SINGAPURA, KOMPAS.com - Singapura akan meluncurkan Bantuan Penyesuaian Bisnis (Business Adaptation Grant) baru pada Oktober 2025 untuk membantu perusahaan-perusahaan yang memenuhi syarat menyesuaikan diri dengan lanskap tarif yang terus berubah.
Pengumuman tersebut disampaikan oleh Wakil Perdana Menteri (PM) sekaligus Menteri Perdagangan dan Perindustrian Singapura Gan Kim Yong pada Kamis (10/7/2025).
Dikatakan bahwa bantuan itu akan tersedia untuk jangka waktu terbatas selama dua tahun.
Baca juga: Tolak Ditekan Tarif Trump, Indonesia Lanjutkan Diskusi dengan AS
"Bantuan akan mendukung perusahaan-perusahaan yang melakukan ekspor ke luar negeri atau beroperasi di pasar luar negeri dan terdampak oleh kebijakan tarif," jelasnya, dikutip dari Xinhua.
Bantuan di antaranya dapat dipakai untuk membiayai layanan seperti konsultasi perjanjian perdagangan bebas dan kepatuhan perdagangan, panduan hukum dan kontraktual, serta optimalisasi rantai pasokan dan diversifikasi pasar.
"Perusahaan-perusahaan yang memiliki operasional manufaktur, baik di luar maupun di dalam negeri Singapura, juga dapat menerima bantuan untuk biaya rekonfigurasi, termasuk biaya logistik dan penyimpanan inventaris," jelas Wakil PM Singapura.
Inisiatif tersebut ia umumkan dalam konferensi pers terkait perkembangan terbaru dari Satuan Tugas Ketahanan Ekonomi Singapura (Singapore Economic Resilience Taskforce).

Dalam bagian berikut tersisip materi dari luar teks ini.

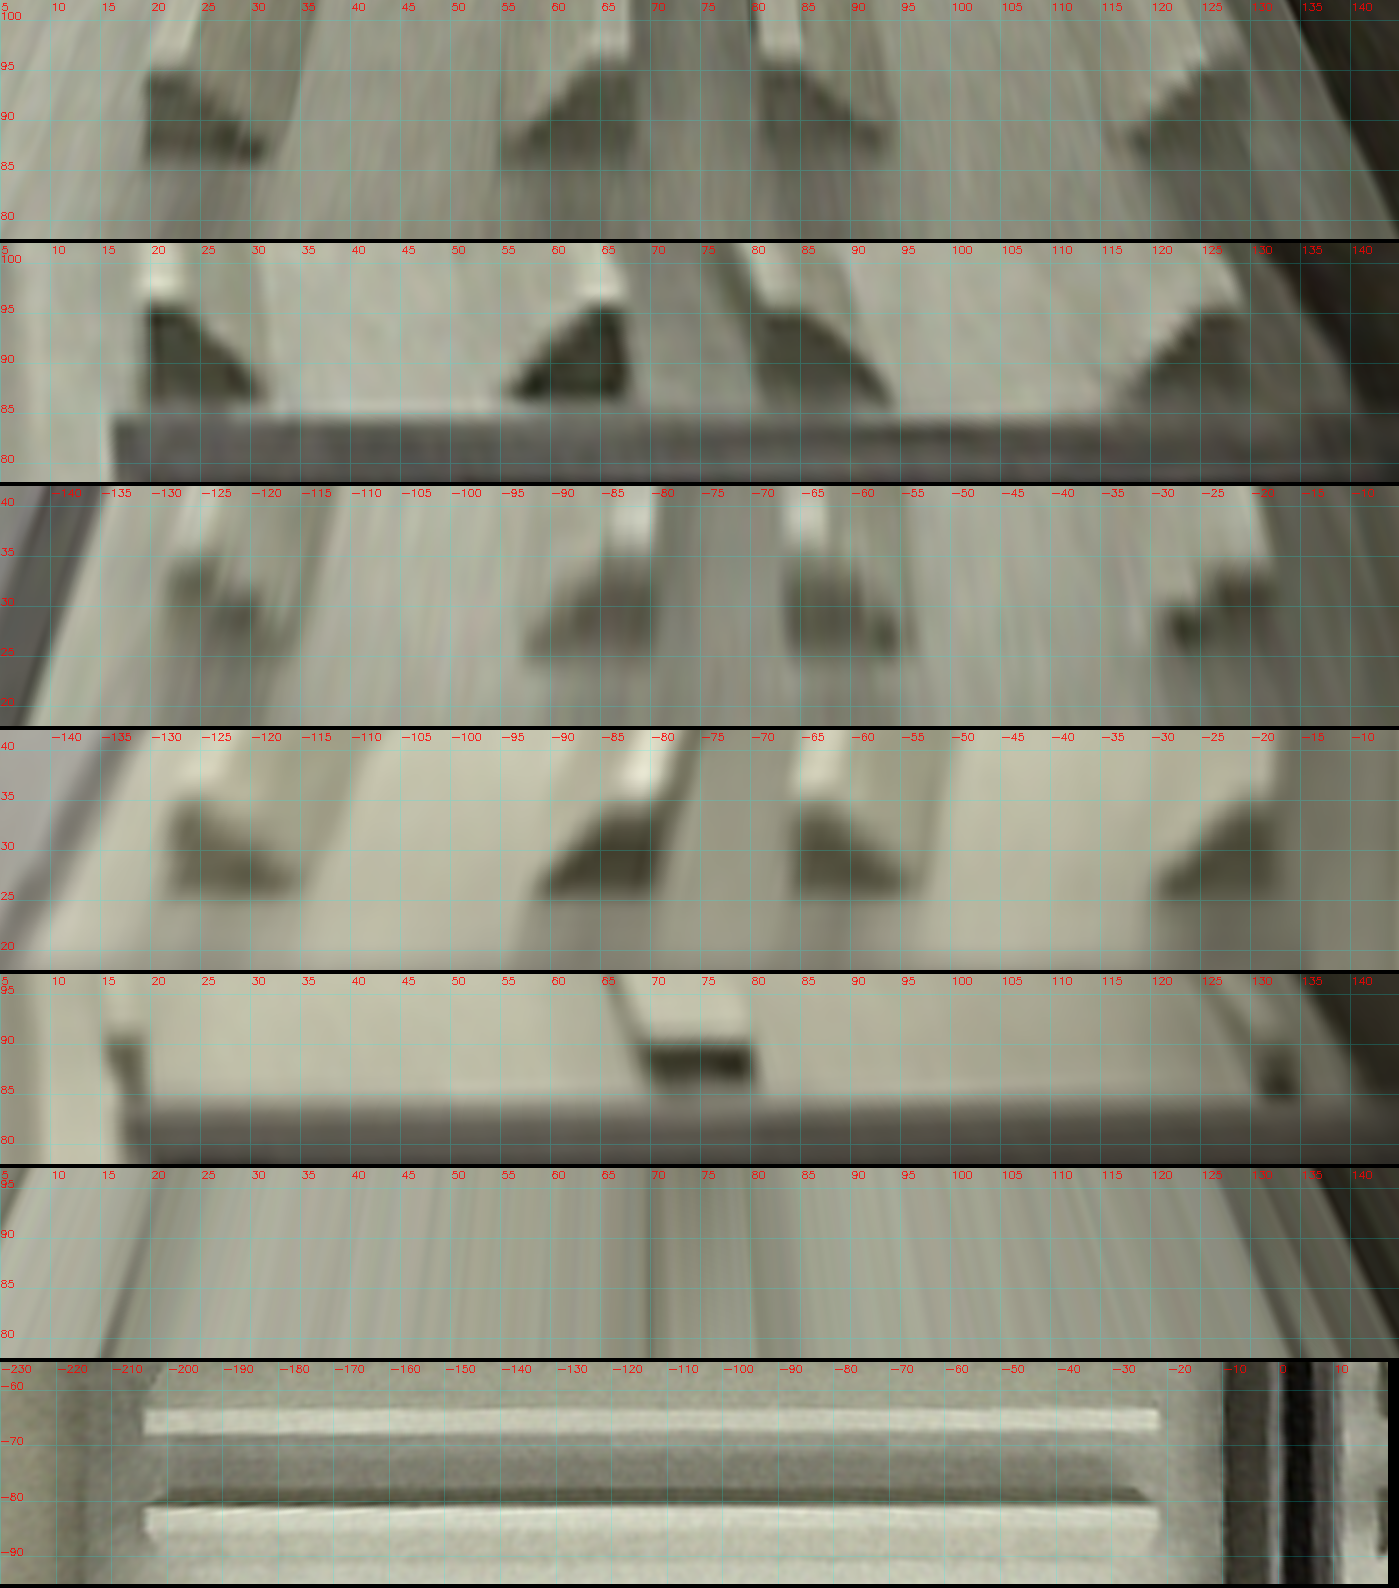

Itu adalah badan yang dibentuk pada April untuk membantu bisnis dan para pekerja menghadapi ketidakpastian yang bermunculan akibat kebijakan tarif Amerika Serikat (AS).
Langkah-langkah tambahan meliputi perluasan akses terhadap layanan bimbingan karier dan dukungan pendanaan sementara yang ditingkatkan untuk sertifikasi dasar di bidang sumber daya manusia.
Baca juga:
- 3 Permintaan AS agar Tarif Impor Indonesia Dihapus, Apa Saja?
- Tarif Pasang Listrik Baru PLN untuk Meteran Token Daya 450 dan 900 Watt
- Dampak Trump Tetapkan Tarif Impor 32 Persen bagi Indonesia Menurut Ekonom
Gan, yang juga menjabat sebagai chairman satuan tugas itu, memperingatkan bahwa putaran terbaru tarif AS di bawah pemerintahan Donald Trump akan memperpanjang ketidakpastian global dan tantangan bagi perekonomian di seluruh dunia.
"Hal itu pada akhirnya semakin menghambat arus perdagangan dan membebani pertumbuhan ekonomi," ucapnya.